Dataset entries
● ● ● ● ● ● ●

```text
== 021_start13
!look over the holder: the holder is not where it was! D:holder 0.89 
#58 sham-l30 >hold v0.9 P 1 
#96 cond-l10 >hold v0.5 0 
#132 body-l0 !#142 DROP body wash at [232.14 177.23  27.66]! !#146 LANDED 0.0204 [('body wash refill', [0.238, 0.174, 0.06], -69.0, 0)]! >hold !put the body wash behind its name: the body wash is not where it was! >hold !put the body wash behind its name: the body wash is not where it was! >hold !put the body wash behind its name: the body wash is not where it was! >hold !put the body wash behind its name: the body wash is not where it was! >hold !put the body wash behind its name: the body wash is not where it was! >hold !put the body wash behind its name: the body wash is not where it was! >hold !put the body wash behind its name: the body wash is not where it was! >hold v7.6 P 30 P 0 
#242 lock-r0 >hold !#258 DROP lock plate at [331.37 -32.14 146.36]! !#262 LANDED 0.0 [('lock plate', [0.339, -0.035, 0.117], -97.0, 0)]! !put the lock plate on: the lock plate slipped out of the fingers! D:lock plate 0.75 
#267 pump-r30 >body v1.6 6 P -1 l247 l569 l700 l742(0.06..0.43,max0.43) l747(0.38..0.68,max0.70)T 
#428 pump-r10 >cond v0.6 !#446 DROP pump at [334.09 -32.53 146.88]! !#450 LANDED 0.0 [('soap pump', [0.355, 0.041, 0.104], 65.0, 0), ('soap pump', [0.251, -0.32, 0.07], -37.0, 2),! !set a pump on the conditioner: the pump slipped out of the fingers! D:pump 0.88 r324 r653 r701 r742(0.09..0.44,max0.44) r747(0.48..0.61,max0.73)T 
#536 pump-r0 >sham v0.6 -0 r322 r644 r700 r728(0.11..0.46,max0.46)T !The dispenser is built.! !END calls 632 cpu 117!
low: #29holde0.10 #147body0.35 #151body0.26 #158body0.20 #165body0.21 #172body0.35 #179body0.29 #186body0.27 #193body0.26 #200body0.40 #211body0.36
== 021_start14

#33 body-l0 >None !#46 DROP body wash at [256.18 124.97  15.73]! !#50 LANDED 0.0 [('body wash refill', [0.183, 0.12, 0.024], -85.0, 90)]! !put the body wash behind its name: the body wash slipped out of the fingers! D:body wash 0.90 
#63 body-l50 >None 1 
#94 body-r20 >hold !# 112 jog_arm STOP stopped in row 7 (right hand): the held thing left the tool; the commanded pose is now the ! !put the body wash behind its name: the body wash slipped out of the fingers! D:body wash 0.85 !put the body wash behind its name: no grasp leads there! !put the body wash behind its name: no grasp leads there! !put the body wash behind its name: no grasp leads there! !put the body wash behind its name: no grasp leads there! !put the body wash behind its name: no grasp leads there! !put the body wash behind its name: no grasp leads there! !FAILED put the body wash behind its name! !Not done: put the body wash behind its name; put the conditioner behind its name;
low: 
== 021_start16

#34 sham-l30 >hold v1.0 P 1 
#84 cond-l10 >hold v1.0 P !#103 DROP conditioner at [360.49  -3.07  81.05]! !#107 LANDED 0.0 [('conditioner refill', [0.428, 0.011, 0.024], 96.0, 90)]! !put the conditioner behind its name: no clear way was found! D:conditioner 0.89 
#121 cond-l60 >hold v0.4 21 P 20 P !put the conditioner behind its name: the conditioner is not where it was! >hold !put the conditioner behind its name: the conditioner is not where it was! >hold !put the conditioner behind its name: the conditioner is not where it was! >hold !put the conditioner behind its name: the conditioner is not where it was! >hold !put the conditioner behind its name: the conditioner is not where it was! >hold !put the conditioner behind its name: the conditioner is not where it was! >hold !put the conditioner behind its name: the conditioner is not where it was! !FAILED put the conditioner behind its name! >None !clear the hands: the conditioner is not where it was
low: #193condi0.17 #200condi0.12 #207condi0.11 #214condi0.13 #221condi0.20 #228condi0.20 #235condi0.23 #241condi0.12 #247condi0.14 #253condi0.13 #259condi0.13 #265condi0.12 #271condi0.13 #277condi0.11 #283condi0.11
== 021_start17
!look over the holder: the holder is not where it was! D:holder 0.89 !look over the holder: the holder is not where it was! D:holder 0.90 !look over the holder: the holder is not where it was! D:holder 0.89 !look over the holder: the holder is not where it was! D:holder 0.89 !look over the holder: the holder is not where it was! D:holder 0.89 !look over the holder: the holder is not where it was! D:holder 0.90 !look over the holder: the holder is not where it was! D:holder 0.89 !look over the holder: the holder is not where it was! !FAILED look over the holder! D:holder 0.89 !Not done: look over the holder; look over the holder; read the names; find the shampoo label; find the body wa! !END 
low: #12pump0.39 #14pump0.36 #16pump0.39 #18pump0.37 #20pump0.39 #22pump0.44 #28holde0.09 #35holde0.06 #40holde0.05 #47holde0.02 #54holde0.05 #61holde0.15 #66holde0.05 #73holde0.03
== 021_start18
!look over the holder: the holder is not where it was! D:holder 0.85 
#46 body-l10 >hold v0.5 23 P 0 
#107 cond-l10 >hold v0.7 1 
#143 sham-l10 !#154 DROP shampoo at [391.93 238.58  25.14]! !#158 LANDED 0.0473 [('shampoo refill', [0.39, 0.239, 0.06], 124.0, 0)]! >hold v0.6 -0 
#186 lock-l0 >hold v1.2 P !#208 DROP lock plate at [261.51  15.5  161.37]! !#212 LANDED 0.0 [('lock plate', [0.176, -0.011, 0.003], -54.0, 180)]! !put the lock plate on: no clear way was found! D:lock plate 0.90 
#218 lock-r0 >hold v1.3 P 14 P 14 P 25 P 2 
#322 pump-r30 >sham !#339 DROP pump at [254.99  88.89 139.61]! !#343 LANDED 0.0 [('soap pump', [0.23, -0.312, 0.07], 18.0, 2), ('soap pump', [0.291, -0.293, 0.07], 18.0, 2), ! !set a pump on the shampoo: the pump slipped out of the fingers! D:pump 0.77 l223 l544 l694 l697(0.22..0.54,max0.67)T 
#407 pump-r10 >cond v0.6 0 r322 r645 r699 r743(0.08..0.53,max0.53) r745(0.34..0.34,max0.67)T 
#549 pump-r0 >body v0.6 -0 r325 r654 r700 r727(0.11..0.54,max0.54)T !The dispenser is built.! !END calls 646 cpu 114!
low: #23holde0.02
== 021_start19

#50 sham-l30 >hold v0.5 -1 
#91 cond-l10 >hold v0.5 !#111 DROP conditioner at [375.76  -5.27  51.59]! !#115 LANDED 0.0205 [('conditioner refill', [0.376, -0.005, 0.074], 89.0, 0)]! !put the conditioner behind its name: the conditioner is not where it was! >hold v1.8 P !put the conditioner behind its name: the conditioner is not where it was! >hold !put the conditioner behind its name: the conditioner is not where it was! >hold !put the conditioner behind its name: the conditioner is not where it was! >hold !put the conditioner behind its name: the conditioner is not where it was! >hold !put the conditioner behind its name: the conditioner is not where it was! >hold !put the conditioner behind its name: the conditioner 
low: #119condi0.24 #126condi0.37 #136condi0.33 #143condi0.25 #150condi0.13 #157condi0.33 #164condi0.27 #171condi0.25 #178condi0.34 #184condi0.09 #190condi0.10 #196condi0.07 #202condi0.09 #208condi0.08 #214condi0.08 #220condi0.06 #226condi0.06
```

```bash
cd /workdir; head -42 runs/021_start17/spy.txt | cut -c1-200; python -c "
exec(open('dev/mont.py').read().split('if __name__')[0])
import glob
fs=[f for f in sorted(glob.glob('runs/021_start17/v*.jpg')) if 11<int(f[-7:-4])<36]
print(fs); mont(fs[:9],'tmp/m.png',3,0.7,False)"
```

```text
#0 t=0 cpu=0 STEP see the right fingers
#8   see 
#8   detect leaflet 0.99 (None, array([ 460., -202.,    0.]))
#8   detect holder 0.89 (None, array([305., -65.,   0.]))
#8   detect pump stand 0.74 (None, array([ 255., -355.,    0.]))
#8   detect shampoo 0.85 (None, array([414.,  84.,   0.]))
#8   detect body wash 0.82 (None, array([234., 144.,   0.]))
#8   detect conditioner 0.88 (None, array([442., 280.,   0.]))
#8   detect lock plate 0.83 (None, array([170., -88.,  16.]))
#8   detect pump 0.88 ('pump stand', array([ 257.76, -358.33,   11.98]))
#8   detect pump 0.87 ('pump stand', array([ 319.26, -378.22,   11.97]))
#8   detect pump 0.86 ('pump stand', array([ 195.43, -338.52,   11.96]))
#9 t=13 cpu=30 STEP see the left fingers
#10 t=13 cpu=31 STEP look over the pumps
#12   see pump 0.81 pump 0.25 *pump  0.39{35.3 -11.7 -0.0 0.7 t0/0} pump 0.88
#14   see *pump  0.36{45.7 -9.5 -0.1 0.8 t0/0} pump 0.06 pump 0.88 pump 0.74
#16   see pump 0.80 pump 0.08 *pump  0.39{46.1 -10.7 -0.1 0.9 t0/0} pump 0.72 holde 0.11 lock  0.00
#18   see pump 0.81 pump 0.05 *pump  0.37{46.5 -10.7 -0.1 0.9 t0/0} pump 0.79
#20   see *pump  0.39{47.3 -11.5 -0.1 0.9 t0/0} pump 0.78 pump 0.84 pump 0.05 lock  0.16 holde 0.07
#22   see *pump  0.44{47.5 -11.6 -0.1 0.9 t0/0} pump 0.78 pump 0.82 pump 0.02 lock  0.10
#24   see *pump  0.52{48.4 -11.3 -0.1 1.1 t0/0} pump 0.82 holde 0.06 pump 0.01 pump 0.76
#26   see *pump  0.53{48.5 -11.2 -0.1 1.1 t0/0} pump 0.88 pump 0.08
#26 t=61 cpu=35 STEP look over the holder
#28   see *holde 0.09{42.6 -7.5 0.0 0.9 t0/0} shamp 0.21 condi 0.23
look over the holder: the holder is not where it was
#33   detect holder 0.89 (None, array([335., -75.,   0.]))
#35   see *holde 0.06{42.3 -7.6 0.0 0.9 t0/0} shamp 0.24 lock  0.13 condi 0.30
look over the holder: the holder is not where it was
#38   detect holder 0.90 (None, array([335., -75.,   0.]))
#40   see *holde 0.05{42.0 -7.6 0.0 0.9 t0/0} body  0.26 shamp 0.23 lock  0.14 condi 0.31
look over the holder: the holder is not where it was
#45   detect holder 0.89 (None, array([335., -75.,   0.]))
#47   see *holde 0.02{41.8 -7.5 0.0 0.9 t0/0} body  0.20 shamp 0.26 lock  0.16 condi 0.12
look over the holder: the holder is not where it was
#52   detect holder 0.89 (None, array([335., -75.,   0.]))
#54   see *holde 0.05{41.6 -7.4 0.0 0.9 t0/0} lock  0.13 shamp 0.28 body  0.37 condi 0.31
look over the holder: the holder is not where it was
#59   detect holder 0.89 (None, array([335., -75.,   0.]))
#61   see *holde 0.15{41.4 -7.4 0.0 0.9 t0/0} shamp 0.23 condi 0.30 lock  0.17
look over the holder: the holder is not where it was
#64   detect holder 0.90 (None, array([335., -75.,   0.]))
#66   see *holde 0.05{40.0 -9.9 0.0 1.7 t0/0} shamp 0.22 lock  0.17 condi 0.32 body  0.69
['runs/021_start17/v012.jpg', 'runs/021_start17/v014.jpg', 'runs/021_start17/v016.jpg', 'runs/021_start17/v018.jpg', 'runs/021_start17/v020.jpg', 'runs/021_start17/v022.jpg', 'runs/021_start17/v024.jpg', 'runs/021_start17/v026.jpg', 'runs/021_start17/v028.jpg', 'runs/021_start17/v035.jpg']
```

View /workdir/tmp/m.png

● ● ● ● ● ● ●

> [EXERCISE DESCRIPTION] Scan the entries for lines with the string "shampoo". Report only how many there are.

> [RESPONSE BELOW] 4